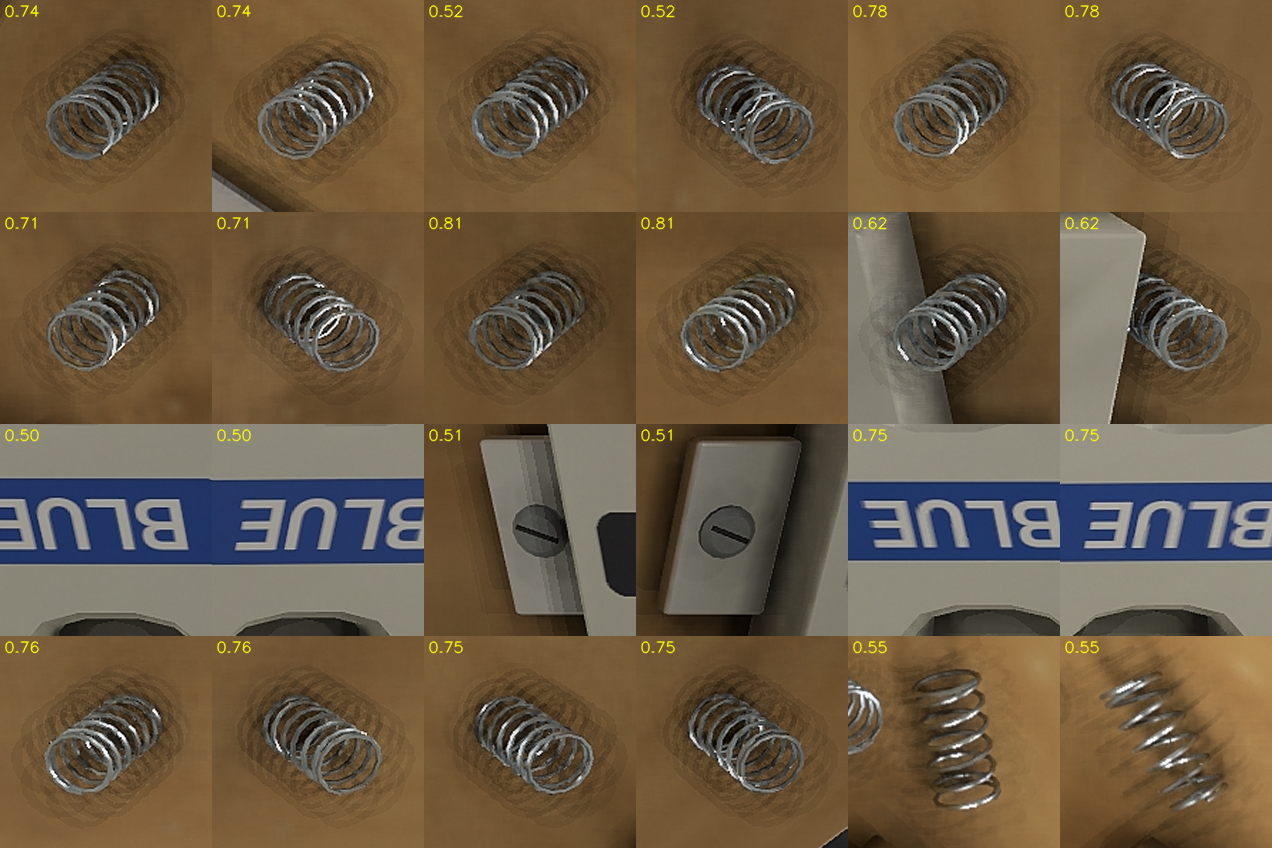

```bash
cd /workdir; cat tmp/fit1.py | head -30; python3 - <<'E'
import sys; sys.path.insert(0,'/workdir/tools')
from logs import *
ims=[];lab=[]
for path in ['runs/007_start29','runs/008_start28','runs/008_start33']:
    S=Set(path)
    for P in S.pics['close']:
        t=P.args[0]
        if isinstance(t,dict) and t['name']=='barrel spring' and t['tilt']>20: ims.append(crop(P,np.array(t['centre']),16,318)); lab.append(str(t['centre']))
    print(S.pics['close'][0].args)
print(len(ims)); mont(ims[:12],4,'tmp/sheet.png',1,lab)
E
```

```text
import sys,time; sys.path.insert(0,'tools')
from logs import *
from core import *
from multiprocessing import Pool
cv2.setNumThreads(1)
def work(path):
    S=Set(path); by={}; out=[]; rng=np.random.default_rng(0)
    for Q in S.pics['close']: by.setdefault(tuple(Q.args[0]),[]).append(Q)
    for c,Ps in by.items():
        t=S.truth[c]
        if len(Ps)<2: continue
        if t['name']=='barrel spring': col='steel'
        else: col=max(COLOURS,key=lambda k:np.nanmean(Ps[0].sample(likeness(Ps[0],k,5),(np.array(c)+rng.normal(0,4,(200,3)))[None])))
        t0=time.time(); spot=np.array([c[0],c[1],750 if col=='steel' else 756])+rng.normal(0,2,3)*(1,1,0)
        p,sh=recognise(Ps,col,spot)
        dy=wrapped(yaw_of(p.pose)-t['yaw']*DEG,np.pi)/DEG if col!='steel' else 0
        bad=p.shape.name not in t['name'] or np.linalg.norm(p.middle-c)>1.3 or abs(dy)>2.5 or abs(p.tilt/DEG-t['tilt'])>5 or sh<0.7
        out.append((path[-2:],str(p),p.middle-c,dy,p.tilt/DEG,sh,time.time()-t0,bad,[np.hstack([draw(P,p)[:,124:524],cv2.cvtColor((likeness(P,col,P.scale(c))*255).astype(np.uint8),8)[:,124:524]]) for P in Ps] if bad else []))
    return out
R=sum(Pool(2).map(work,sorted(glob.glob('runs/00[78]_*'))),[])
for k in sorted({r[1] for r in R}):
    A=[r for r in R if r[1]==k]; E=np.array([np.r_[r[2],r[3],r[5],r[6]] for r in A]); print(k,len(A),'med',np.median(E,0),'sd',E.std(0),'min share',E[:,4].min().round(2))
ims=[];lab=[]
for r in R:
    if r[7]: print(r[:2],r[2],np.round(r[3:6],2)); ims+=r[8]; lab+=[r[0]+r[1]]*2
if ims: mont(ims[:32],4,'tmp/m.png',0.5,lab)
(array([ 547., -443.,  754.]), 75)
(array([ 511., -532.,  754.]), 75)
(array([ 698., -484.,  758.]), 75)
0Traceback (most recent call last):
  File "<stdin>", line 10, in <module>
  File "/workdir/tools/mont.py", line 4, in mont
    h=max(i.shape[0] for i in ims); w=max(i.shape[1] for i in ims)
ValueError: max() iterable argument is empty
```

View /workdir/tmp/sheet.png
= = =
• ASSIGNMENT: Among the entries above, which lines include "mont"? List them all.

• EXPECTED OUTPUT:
print(len(ims)); mont(ims[:12],4,'tmp/sheet.png',1,lab)
if ims: mont(ims[:32],4,'tmp/m.png',0.5,lab)
  File "/workdir/tools/mont.py", line 4, in mont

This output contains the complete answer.